Mayor of Tucson, Arizona
- In office January 6, 1873 – January 5, 1875
- Preceded by: Sidney Randolph DeLong
- Succeeded by: Estevan Ochoa
- In office January 1, 1878 – January 6, 1880
- Preceded by: John Brackett "Pie" Allen
- Succeeded by: Robert N. Leatherwood

Personal details
- Born: October 22, 1824 New Rochelle, New York
- Died: October 15, 1884 (aged 59) Trinidad, Colorado
- Cause of death: Suicide
- Resting place: Oakwood Cemetery; Beaver Dam, Wisconsin;
- Spouses: Louise née; ( April, 1873 - October 15, 1884 his death);

Military service
- Allegiance: United States of America Union
- Branch/service: Union Army
- Years of service: 1861-1866
- Rank: First Lieutenant;

= James Henry Toole =

American politician (1824–1884)

James Henry Toole (October 28, 1824 – October 15, 1884) served four terms as mayor of Tucson, Arizona. The first two terms were 1873 and 1874. The second two terms were 1878 and 1879.

==Early years==
Toole was born to Thomas and Mary Toole in New Rochelle, New York on October 28, 1824, the youngest of 13 children. Toole accompanied his father to New Orleans, Louisiana working as a merchant. Toole served in the Louisiana state militia as a private in an artillery company. In 1849 Toole joined the California Gold Rush, becoming a miner in Placer County, California.

==Military service==
On the onset of the American Civil War, Toole enlisted into the US Army on October 14, 1861, in Placerville, California, and mustered in as a second lieutenant of Company G, 5th Regiment California Volunteer Infantry at Camp Union (California) on November 26, 1861. Toole marched with the infantry to Tucson in April 1862.
Toole served as acting assistant quartermaster and commissary in Tucson from May 30, 1862, to January 9, 1863. Toole was promoted to first lieutenant and became regimental quartermaster at Tucson, January 10, 1863.
Toole transferred to Company D at Tucson May 19, 1863. Toole transferred to Company C, 1st California Veteran Infantry Battalion at Las Cruces, New Mexico November 28, 1864. On April 5, 1865, Toole was honorably discharged at Franklin in El Paso, Texas.

==Post Civil War==
Upon discharge from the army, Toole returned to Tucson, Arizona, becoming one of the most important businessmen of southern Arizona.

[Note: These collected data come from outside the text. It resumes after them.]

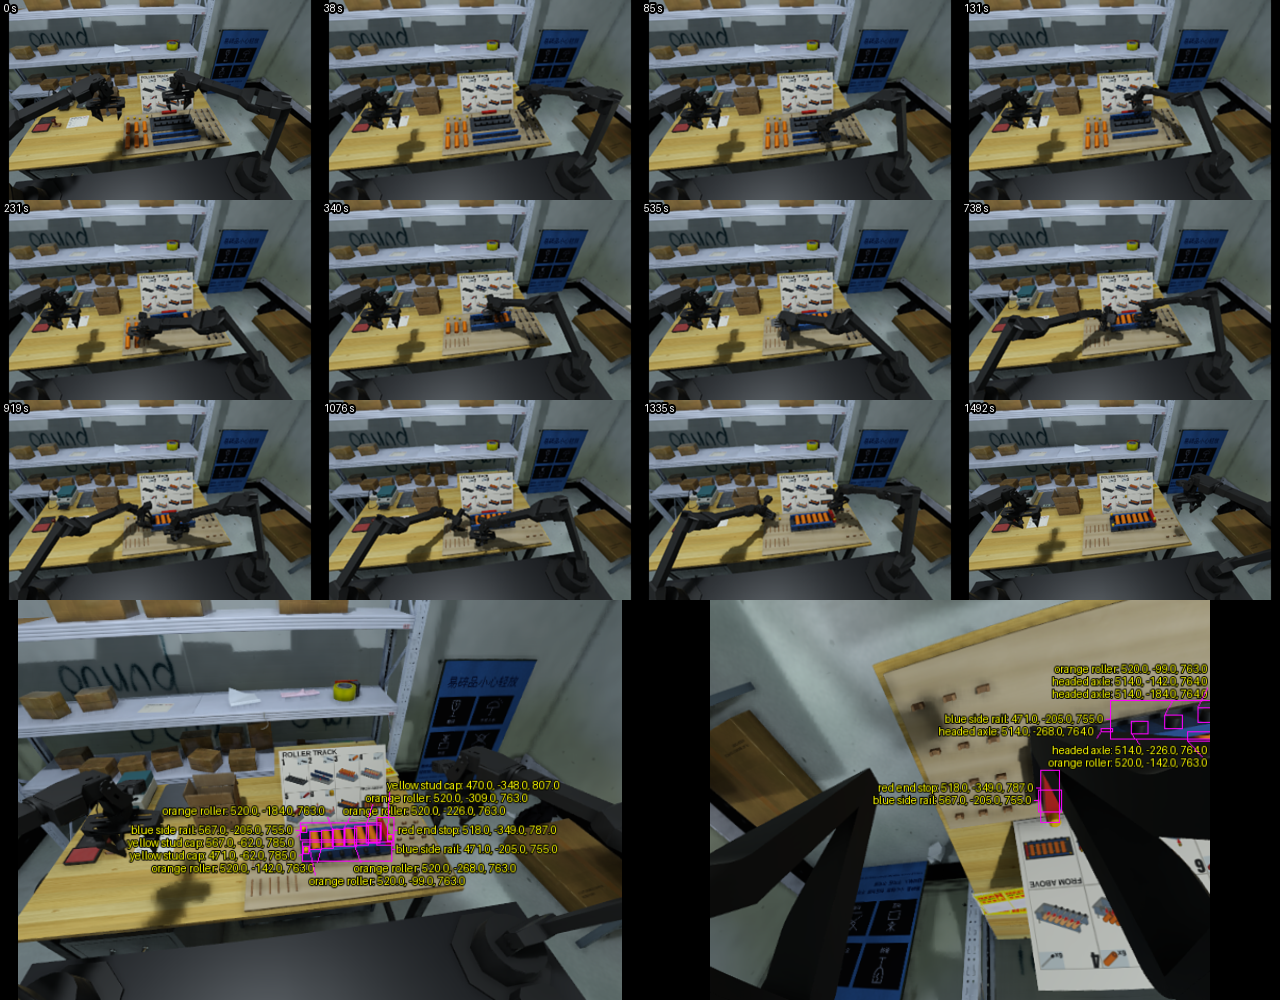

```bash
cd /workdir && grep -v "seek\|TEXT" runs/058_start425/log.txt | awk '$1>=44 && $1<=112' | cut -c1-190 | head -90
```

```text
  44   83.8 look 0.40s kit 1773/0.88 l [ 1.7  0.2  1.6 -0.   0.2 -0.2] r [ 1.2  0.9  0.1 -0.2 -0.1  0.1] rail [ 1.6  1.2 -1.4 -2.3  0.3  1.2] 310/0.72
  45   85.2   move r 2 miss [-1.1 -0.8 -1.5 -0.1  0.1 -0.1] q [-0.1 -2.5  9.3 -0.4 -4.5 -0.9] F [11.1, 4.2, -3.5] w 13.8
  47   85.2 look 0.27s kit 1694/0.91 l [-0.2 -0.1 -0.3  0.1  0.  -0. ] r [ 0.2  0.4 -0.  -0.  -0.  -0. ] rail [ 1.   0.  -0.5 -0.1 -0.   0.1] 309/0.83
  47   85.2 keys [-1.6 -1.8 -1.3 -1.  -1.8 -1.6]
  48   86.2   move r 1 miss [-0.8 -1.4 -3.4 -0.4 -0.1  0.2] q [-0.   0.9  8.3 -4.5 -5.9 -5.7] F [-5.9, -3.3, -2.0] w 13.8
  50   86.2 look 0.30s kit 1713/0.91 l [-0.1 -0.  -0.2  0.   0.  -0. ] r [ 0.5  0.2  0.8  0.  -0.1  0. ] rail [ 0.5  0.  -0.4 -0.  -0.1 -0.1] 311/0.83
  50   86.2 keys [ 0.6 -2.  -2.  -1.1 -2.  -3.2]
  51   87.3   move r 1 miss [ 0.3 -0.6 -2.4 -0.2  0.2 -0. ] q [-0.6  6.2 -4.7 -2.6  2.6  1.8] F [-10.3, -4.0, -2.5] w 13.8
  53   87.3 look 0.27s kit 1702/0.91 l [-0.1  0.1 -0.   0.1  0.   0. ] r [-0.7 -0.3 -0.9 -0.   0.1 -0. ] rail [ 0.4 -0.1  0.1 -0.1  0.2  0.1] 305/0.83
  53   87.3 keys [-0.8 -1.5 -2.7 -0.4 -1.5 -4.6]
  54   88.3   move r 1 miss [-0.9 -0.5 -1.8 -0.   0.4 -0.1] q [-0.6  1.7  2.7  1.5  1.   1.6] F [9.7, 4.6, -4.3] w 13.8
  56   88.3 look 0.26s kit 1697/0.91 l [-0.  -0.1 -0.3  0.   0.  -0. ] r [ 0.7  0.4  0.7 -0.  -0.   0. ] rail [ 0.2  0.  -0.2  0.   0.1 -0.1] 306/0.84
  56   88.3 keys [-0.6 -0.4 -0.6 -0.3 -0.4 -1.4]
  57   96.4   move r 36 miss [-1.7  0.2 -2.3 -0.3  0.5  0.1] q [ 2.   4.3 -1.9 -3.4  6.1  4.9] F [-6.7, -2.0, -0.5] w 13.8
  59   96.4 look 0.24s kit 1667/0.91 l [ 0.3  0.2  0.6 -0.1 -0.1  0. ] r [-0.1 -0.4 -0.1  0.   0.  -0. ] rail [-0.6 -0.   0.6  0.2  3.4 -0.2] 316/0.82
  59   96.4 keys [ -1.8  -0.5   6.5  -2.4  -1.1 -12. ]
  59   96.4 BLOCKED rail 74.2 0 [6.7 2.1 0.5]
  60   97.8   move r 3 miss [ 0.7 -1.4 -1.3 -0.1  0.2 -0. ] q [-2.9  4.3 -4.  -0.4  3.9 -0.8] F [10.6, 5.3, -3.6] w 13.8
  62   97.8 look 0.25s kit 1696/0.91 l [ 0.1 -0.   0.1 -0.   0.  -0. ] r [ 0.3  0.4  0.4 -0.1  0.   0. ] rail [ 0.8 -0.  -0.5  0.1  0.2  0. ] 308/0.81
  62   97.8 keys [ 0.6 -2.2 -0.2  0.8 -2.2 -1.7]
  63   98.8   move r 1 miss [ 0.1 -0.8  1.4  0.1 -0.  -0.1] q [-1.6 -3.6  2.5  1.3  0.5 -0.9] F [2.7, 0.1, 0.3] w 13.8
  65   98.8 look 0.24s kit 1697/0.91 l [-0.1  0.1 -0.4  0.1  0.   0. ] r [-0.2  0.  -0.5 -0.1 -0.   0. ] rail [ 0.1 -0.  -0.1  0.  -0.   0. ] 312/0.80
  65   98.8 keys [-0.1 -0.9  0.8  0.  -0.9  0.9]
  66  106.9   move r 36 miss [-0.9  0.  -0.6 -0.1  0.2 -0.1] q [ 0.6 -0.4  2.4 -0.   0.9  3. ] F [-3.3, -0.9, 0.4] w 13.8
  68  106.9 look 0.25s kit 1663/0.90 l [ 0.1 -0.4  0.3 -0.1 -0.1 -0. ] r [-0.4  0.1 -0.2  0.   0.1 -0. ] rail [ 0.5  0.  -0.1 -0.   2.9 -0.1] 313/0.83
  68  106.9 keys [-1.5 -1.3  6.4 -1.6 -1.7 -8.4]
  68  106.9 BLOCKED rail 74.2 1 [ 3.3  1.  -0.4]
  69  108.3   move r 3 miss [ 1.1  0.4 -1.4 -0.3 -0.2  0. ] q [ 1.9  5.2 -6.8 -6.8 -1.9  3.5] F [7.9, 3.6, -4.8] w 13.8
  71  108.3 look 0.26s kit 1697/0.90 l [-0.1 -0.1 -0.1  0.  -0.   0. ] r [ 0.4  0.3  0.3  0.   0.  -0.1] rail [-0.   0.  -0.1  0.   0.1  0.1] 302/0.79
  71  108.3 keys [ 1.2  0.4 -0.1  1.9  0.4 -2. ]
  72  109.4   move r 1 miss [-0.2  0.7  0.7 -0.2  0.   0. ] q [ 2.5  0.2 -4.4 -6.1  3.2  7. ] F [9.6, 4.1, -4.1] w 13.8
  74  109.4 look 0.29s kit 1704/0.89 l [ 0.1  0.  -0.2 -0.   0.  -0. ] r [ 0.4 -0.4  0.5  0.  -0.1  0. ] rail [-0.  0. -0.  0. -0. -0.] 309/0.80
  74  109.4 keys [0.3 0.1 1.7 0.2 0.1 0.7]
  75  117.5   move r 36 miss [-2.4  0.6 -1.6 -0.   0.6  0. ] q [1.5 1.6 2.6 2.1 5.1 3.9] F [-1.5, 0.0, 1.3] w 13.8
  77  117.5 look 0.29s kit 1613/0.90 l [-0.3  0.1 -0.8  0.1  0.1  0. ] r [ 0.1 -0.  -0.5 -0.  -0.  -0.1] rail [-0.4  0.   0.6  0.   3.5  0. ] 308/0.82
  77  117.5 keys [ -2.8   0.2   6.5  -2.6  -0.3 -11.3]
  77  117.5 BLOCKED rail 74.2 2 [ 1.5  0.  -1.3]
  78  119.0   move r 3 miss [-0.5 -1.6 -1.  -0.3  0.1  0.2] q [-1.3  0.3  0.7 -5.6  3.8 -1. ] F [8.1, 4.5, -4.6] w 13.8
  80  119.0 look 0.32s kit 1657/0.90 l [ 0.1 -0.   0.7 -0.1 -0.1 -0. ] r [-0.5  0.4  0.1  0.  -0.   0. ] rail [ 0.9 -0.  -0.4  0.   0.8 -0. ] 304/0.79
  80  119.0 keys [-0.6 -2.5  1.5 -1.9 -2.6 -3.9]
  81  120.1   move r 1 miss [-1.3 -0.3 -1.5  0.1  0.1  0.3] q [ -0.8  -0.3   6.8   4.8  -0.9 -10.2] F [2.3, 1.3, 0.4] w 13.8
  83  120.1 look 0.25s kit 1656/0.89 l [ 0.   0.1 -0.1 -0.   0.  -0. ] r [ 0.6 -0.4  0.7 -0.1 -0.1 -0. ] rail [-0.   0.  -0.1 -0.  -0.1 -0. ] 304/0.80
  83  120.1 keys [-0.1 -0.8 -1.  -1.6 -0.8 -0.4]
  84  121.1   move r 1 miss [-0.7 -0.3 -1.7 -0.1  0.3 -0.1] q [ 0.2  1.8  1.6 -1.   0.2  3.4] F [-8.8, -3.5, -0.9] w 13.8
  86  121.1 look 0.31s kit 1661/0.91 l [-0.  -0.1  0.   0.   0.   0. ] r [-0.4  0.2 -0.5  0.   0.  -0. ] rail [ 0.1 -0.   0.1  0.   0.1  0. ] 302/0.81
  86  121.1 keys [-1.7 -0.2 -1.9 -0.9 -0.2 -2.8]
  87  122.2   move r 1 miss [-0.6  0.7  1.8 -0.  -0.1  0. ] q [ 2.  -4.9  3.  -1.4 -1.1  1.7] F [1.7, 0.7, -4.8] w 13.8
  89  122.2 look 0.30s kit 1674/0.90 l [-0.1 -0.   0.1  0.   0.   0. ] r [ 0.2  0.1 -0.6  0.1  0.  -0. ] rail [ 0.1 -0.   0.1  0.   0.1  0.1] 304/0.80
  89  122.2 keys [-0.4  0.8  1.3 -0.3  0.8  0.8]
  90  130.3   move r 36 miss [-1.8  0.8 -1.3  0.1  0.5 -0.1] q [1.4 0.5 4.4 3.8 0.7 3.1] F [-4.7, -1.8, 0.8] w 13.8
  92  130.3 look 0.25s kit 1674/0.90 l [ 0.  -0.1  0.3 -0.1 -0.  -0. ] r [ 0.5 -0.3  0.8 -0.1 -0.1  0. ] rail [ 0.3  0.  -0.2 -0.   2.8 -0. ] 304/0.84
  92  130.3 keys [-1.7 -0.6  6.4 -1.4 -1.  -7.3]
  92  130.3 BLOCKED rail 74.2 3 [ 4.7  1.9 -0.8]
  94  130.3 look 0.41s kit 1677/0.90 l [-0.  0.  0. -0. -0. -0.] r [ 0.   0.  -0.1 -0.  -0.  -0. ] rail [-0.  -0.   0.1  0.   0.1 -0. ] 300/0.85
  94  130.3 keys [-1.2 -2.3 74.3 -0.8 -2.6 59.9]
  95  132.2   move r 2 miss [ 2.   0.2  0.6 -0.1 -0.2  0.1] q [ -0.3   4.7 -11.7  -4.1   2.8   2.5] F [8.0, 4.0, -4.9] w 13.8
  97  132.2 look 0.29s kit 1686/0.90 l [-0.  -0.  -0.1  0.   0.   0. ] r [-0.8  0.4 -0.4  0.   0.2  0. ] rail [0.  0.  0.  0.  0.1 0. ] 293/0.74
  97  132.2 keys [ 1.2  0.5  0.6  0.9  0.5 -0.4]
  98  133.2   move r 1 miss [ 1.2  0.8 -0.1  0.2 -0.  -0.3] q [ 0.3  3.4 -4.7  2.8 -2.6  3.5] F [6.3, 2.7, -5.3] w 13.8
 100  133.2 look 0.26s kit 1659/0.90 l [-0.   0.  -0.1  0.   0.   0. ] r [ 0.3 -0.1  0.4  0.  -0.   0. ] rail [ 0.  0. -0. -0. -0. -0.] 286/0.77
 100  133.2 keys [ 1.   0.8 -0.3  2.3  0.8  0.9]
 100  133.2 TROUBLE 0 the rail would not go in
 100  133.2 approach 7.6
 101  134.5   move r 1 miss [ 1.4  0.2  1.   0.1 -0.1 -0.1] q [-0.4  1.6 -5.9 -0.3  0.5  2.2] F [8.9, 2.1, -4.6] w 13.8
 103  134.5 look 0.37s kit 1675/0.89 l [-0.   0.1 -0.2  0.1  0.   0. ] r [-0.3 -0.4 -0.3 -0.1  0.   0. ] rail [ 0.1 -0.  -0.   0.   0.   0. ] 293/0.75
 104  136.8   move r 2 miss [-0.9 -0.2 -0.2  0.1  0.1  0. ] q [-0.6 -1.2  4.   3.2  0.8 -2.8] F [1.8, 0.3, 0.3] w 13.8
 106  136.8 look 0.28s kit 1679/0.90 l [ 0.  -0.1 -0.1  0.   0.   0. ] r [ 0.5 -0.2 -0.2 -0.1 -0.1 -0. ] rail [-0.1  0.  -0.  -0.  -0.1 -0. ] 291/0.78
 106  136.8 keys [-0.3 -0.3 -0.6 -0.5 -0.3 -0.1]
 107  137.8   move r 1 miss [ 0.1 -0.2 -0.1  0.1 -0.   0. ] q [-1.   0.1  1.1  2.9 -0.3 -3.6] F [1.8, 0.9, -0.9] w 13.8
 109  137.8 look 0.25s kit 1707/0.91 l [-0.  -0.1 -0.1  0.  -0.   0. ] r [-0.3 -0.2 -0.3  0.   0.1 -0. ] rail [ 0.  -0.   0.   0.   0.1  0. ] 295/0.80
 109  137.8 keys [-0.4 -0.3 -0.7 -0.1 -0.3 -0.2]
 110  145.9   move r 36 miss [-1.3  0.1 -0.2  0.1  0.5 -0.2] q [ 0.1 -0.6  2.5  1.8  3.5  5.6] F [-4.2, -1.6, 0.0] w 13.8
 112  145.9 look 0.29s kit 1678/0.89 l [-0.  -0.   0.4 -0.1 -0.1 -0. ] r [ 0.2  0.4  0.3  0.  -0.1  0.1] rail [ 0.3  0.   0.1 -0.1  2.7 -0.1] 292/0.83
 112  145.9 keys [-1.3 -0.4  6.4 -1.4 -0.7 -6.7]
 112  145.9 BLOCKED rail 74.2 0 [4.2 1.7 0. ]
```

On September 7, 1868, Toole was appointed adjutant general of the Territory of Arizona with the rank of lieutenant colonel. He resigned the position shortly after on December 15, 1868.

On October 3, 1870, Governor Anson P. K. Safford appointed Toole to the Pima County Board of Supervisors to fill the vacancy created by the resignation of E. N. Fish.

Toole served two one-year terms as mayor of the village of Tucson 1873 and 1874, and again two terms as mayor 1878 and 1879.

==Named after James Toole==

Toole Avenue in downtown Tucson was named in 1879 in honor of James Toole.